Selecta Biosciences has posted three-month data on SEL-212 in chronic severe gout. The biotech painted data from the ongoing phase 2 trial as positive for the prospects of SEL-212, but the outside world took a different view, sending Selecta’s stock down by more than 20% premarket.
Watertown, Massachusetts-based Selecta designed SEL-212 to be a non-immunogenic version of uricase capable of clearing uric acid deposits from the body.

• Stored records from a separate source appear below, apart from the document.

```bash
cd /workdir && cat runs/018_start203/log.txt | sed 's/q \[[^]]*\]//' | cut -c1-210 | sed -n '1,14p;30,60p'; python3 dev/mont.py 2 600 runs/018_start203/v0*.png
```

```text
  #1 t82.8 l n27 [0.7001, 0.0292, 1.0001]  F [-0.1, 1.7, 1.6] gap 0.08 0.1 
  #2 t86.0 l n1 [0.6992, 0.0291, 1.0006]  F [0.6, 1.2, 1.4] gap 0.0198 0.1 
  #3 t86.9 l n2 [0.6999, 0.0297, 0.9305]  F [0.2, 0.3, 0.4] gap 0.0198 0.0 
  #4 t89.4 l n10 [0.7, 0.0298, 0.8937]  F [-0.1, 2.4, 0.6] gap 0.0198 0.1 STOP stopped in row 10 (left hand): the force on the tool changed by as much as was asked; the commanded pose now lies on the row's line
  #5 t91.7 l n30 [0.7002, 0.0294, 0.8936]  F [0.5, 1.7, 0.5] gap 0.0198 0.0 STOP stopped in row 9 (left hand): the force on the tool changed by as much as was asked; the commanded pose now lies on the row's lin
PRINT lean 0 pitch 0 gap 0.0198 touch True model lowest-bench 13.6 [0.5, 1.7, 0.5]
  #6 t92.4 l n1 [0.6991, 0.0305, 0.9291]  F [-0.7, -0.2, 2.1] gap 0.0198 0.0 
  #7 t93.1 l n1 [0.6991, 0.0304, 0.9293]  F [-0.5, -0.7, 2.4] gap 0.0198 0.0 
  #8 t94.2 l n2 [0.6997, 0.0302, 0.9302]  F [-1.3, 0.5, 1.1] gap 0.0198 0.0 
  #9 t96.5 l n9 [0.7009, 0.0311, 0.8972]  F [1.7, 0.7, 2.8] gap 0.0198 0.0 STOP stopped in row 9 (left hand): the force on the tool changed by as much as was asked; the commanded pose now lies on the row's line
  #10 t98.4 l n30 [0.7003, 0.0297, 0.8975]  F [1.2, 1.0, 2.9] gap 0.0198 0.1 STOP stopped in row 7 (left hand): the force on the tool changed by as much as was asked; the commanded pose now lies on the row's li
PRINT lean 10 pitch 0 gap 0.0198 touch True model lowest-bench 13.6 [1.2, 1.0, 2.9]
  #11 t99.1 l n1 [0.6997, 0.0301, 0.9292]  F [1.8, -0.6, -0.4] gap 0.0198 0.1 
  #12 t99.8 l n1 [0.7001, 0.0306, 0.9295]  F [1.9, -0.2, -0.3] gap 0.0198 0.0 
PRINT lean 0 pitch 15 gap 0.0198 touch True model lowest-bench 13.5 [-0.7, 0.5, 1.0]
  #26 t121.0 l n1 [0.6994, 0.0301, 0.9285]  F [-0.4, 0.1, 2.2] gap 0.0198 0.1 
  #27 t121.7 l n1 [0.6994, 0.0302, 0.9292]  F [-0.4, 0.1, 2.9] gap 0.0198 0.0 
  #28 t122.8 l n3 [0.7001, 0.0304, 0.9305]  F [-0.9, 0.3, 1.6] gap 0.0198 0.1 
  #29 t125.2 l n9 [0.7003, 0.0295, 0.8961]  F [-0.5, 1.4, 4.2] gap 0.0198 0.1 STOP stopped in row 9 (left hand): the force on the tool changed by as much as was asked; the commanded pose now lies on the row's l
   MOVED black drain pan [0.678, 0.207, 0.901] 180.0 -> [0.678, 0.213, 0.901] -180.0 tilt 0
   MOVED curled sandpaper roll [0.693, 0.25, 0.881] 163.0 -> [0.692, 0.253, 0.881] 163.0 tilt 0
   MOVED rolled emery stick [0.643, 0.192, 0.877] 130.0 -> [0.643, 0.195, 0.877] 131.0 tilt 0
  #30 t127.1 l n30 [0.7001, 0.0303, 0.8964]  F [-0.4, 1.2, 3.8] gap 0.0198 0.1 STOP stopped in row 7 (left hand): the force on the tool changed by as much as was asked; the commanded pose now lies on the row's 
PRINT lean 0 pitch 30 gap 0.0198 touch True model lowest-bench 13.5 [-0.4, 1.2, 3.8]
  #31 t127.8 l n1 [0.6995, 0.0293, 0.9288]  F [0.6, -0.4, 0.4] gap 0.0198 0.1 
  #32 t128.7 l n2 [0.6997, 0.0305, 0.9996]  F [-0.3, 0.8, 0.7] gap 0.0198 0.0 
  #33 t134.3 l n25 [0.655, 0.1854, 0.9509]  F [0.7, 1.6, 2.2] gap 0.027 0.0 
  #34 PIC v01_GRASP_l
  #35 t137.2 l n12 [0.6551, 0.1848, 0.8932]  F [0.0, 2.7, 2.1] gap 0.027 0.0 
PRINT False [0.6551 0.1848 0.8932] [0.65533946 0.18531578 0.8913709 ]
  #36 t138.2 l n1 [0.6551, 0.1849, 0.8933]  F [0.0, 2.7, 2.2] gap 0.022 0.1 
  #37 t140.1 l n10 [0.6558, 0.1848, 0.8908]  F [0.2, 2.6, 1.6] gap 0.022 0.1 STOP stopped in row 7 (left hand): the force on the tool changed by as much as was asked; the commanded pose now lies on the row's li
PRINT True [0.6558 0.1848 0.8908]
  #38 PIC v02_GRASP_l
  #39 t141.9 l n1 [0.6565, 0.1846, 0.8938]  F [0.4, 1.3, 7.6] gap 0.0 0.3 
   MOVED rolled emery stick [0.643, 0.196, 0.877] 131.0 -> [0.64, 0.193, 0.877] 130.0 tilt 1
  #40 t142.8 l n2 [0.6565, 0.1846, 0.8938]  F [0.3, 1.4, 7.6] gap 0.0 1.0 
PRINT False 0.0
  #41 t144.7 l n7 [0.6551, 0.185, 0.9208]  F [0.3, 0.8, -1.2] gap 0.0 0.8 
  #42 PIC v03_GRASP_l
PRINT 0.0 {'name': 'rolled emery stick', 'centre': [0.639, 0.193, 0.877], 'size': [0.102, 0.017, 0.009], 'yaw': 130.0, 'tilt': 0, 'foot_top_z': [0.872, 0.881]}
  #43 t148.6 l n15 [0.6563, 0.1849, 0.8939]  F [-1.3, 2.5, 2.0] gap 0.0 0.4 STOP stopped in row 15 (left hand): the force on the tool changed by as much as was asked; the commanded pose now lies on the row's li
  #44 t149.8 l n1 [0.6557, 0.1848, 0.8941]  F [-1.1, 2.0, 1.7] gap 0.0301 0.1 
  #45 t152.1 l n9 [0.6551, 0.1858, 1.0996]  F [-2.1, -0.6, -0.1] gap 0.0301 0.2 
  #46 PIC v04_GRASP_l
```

The drug features a combination of SVP-Rapamycin and pegsiticase designed to induce the creation of regulatory T cells that stop antidrug antibodies from forming, thereby protecting the therapeutic enzyme and enabling sustained reductions in uric acid.
Selecta thinks interim data from the phase 2 trial support its hypothesis. Management talked up the fact that the serum uric acid levels of 75% of participants were below 6 mg/dl after three months and compared the dosing schedule and gout flare rate favorably to Krystexxa.
Krystexxa, now owned by Horizon Pharma, is a pegloticase drug that won FDA approval at the start of the decade on the strength of data showing it brought the uric acid levels of 38% to 47% of patients down below 6 mg/dl during the first six months of treatment. The rate of gout flare, a painful event, in the first few months of the Krystexxa trials was 74%. The one-month rate for SEL-212 was 25%.
The significance of the comparisons to Krystexxa is questionable given the small number of evaluable patients in the phase 2 SEL-212 trial and the usual caveats about cross-study comparisons.
Investors took against the data. Selecta’s stock price fell more than 20% in premarket trading, before improving somewhat once the financial day got properly underway. The stock is down 10% at the time of writing.
Selecta thinks the drug has a future, though, and is already making plans for phase 3. That trial will give six monthly injections of SEL-212 and assess the proportion of patients with serum uric acid levels below 6 mg/dl at three and six months.